Origine et diagnostic
Le corps humain est constitué des milliards de cellules, et pourtant le cancer peut apparaître à partir d’une seule cellule. La transformation d’une cellule normale en cellule cancéreuse entraîne rapidement une prolifération excessive. Cela arrive avec la multiplication incontrôlée de cellules normales de l’organisme (dégénérescence cellulaire), qui échappent aux mécanismes normaux de différenciation et de régulation de leur multiplication, due à des mutations génétiques (acide désoxyribonucléique (ADN) endommagé). Ces modifications proviennent des interactions entre les facteurs génétiques propres au sujet et des agents extérieurs (l’alimentation, les radiations ionisantes, l’amiante, la fumée du tabac, le radon, l’arsenic, etc.). Le cancer du poumon est particulièrement menaçant, car il est plus apte à se propager dans le reste du corps. En effet, avec l’oxygénation du sang qui passe par les poumons, les cellules cancéreuses peuvent migrer dans les vaisseaux sanguins et coloniser différentes régions du corps.
Nous pouvons distinguer deux types de cancer du poumon, en fonction de sa propagation dans le corps :
1) Le cancer bronchique à petites cellules (CBPC) qui représente 20% des cas de cancers du poumon, avec une prolifération très rapide,
2) Le cancer bronchique non à petites cellules (CBNPC) qui représente environ 80% de cas, se développe plus lentement (l’adénocarcinome, le carcinome épidermoïde et le carcinome à grandes cellules indifférenciées).

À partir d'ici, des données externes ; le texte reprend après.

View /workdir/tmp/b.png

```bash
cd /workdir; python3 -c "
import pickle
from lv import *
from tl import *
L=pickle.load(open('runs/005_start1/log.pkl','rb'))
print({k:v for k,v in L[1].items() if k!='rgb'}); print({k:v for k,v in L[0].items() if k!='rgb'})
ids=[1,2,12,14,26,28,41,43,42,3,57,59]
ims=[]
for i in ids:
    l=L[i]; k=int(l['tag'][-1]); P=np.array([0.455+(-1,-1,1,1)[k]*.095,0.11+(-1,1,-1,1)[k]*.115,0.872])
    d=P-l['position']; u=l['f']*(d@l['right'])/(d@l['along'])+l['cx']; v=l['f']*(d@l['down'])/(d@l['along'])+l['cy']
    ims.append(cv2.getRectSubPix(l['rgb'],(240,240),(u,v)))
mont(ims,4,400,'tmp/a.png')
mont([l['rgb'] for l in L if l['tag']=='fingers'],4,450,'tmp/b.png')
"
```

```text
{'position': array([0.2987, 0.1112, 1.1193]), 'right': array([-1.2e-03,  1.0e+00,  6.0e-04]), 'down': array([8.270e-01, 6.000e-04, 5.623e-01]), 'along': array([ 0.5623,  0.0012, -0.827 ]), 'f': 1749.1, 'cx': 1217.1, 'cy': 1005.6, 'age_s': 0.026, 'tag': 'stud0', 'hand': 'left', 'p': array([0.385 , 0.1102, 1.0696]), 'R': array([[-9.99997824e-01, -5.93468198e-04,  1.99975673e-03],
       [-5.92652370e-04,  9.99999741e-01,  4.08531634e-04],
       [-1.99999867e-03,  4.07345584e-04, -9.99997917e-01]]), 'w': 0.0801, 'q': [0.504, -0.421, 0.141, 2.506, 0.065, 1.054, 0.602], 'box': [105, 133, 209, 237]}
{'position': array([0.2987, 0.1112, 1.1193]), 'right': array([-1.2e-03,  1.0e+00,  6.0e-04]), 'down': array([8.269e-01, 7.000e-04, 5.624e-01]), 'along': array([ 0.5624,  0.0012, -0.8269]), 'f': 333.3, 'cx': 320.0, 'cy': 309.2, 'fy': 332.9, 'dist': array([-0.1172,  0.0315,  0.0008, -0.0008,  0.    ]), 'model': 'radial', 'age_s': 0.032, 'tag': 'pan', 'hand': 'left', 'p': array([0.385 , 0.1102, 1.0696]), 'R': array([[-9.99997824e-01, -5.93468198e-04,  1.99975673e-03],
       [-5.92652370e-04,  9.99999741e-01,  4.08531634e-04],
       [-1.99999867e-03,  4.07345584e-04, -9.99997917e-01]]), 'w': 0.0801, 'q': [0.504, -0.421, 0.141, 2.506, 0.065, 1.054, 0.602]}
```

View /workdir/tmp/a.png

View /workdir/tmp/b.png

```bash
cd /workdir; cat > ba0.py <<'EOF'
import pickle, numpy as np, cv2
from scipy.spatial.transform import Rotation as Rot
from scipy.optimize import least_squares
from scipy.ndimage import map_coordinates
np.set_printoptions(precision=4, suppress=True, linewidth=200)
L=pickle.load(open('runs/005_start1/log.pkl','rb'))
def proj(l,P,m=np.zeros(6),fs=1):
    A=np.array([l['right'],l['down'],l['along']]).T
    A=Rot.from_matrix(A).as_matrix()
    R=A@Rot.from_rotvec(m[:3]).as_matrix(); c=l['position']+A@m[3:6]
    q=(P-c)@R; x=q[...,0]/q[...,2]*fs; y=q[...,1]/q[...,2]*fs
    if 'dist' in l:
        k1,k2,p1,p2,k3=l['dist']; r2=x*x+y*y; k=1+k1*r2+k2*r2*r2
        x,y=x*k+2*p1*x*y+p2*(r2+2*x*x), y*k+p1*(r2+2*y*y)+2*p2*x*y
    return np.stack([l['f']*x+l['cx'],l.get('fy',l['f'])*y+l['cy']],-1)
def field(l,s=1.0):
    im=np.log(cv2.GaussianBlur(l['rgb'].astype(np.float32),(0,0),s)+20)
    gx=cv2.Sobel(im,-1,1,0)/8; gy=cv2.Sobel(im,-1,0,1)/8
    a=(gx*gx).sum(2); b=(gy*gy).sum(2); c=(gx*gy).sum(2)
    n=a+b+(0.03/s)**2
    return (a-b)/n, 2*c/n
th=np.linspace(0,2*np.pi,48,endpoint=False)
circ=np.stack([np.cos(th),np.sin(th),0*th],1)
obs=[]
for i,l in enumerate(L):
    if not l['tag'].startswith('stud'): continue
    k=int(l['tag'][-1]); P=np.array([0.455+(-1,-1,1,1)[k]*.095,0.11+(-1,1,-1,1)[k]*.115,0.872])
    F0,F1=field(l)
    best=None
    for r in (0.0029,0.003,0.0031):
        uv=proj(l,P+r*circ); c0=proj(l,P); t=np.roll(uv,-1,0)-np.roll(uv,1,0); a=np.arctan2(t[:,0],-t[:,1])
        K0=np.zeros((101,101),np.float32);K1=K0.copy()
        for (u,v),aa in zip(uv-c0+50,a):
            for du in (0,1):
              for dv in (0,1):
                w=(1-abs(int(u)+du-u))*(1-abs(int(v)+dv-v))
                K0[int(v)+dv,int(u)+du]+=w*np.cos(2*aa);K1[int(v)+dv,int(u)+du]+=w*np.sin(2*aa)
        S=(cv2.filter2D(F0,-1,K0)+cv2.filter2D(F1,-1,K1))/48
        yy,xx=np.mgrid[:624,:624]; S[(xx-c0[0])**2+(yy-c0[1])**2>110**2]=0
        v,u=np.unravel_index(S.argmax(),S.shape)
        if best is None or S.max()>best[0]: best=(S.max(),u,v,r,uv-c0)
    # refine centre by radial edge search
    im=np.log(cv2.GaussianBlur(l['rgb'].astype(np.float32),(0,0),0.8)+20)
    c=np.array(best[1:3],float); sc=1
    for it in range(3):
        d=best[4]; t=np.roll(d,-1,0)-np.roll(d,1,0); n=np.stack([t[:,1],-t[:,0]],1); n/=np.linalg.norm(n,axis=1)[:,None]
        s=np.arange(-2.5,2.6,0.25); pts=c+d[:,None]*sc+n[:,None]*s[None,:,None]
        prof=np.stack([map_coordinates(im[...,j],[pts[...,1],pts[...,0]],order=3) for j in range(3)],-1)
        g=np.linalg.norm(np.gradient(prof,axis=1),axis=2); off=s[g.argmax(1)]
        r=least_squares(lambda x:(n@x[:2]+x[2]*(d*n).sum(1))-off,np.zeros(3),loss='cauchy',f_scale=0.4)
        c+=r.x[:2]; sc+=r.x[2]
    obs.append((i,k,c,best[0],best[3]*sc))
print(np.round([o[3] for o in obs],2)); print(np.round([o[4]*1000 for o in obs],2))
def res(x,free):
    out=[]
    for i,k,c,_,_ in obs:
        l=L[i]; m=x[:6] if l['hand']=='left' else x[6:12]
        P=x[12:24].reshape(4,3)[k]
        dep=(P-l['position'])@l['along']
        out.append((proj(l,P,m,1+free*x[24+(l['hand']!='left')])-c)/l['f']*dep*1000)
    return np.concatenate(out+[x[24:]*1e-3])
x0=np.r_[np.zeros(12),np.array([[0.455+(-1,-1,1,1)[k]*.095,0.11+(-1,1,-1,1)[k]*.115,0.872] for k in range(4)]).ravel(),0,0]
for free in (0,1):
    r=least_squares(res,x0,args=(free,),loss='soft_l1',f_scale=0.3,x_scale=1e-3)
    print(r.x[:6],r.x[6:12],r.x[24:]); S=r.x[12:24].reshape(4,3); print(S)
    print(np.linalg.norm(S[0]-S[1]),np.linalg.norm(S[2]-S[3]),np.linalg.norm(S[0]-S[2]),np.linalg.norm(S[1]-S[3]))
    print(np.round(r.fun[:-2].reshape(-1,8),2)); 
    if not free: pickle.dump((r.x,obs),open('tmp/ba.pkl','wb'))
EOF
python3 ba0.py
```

En général, le diagnostic des cancers pulmonaires est fait généralement à l’aide de radiographies thoraciques. En cas de radiographie anormale (ou de radiographie non significative de la pathologie suspectée par des examens biologiques), une bronchoscopie ou un scanner (tomodensitométrie – TDM ou tomographie par émission de positons – TEP) peuvent donner l’information nécessaire. La bronchoscopie ou la biopsie guidée par scanner sont également utilisées pour identifier le type de tumeur.
Les types de traitement
Le choix du traitement des cancers pulmonaires dépend du stade (degré et dissémination) de la maladie, de la localisation de la tumeur et de l’état général de la santé du patient. Plusieurs approches de traitement entre chirurgie, chimiothérapie et radiothérapie peuvent être combinées. La chirurgie est généralement réservée aux cancers de taille relativement limitée (seulement 25% des cas), mais son indication prend en compte de nombreux autres facteurs individuels. L’ablation des cellules cancéreuses par une intervention chirurgicale n’a de sens que si cette ablation conduit à retirer toutes les cellules cancéreuses. En fonction du degré d’évolution du cancer, nous pouvons distinguer une résection en coin (Figure 1(a)), une segmentectomie – un segment du lobe pulmonaire enlevé (Figure 1(b)), une lobectomie – un lobes enlevé (Figure 1(c)), ou une pneumectomie, lorsque le poumon entier est enlevé (Figure 1(d)).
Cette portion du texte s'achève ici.